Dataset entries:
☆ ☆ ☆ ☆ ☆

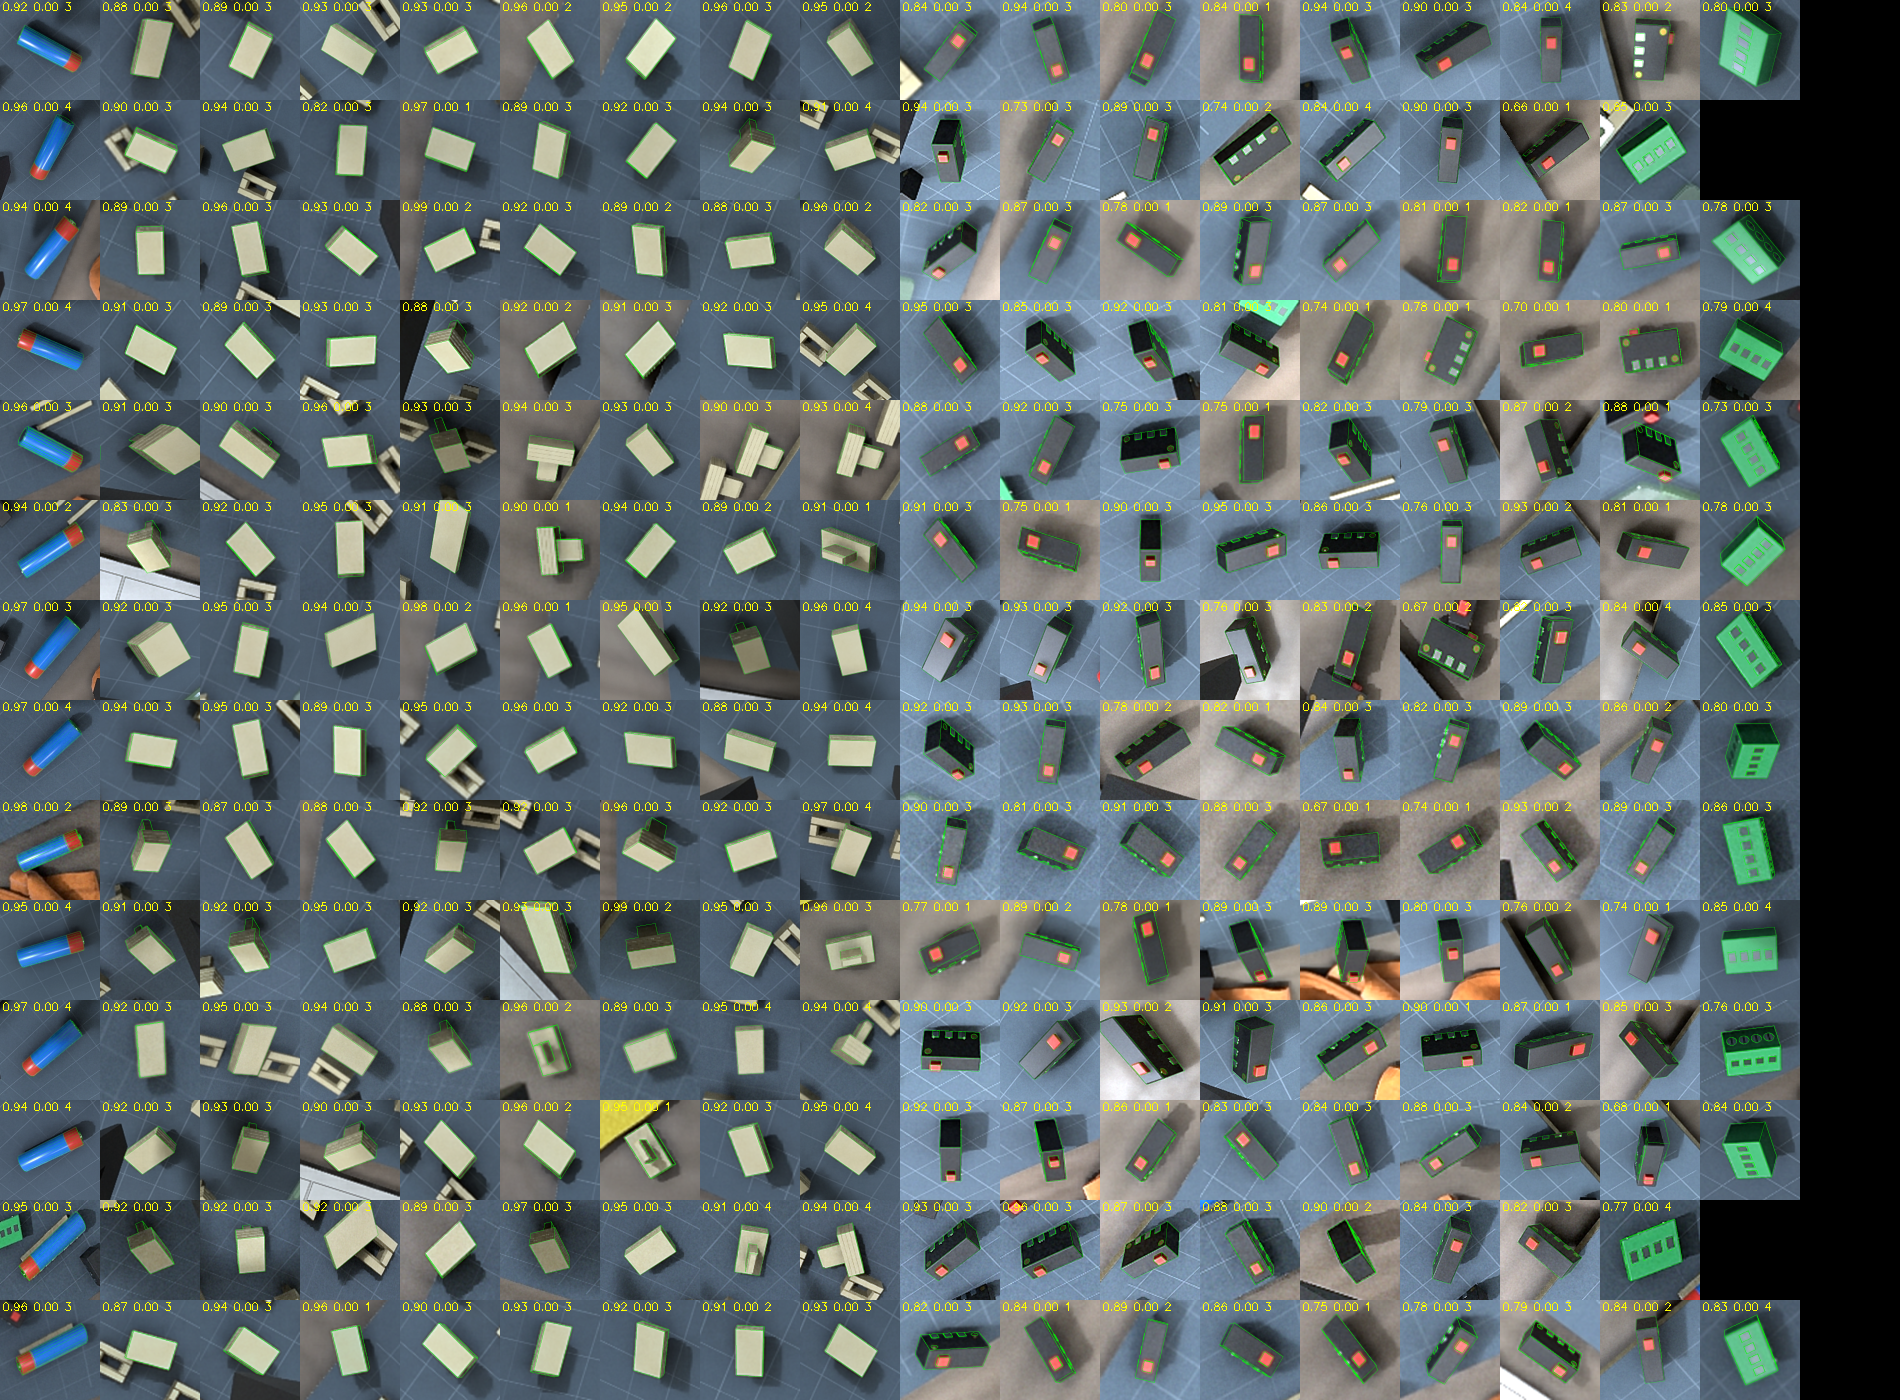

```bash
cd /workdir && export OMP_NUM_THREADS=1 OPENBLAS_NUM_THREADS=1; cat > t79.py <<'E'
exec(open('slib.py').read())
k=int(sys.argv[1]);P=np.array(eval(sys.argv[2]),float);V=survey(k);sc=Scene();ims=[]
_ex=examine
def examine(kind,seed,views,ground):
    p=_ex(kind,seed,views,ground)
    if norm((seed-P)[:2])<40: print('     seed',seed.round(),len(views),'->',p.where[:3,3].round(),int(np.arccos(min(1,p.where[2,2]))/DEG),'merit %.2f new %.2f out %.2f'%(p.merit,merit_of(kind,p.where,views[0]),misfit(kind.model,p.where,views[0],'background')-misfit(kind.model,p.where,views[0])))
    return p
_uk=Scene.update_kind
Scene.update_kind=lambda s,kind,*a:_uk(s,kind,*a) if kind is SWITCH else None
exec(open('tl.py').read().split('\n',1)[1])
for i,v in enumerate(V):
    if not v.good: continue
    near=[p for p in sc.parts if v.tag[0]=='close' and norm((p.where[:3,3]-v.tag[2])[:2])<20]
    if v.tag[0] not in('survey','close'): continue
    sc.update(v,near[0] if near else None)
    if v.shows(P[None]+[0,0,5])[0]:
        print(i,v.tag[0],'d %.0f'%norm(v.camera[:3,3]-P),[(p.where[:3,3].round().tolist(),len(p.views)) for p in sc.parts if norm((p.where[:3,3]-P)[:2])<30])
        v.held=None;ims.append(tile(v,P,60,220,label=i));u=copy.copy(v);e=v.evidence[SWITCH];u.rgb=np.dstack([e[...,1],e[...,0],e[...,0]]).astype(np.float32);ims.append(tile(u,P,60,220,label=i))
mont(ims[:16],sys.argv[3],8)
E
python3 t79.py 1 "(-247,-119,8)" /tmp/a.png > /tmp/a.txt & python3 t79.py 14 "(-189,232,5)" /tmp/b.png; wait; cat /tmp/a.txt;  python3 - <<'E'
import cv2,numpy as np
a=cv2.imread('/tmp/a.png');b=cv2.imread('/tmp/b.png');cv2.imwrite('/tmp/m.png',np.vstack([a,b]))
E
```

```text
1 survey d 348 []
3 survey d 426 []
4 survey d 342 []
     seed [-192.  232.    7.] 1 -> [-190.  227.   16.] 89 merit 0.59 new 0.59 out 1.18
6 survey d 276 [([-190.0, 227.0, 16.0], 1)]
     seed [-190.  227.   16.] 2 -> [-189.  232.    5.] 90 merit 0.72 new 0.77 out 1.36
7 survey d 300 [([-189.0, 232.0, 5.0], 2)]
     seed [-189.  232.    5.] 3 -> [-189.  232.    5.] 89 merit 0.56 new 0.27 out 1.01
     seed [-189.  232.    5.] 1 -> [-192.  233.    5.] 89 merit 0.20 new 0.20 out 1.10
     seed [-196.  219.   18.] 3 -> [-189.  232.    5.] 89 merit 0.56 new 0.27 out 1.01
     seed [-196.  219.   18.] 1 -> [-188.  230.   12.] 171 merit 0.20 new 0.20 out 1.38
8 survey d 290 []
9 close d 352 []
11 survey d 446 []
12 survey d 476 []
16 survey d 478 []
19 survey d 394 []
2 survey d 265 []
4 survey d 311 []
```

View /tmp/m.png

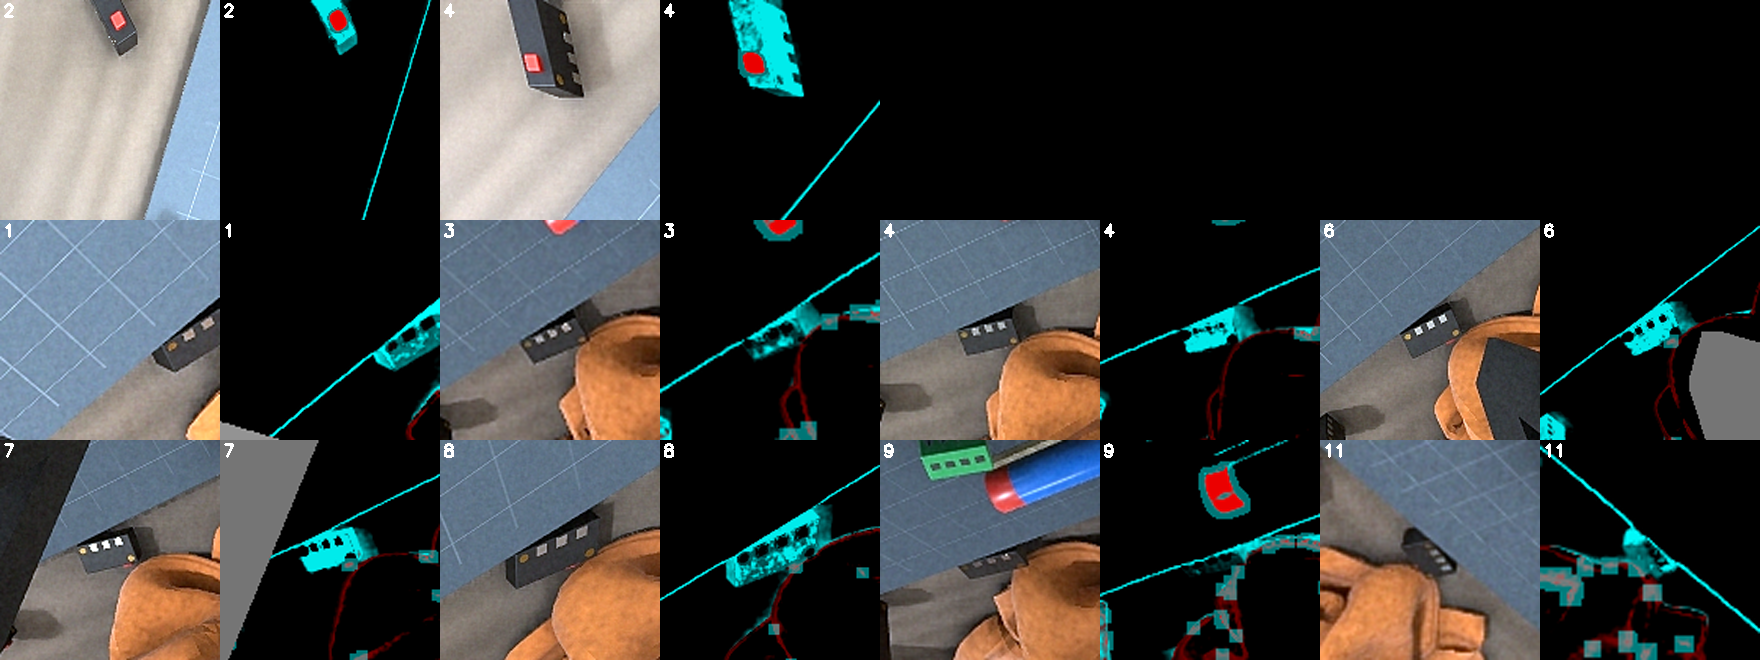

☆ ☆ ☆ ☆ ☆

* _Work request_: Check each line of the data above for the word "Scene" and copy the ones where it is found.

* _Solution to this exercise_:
k=int(sys.argv[1]);P=np.array(eval(sys.argv[2]),float);V=survey(k);sc=Scene();ims=[]
_uk=Scene.update_kind
Scene.update_kind=lambda s,kind,*a:_uk(s,kind,*a) if kind is SWITCH else None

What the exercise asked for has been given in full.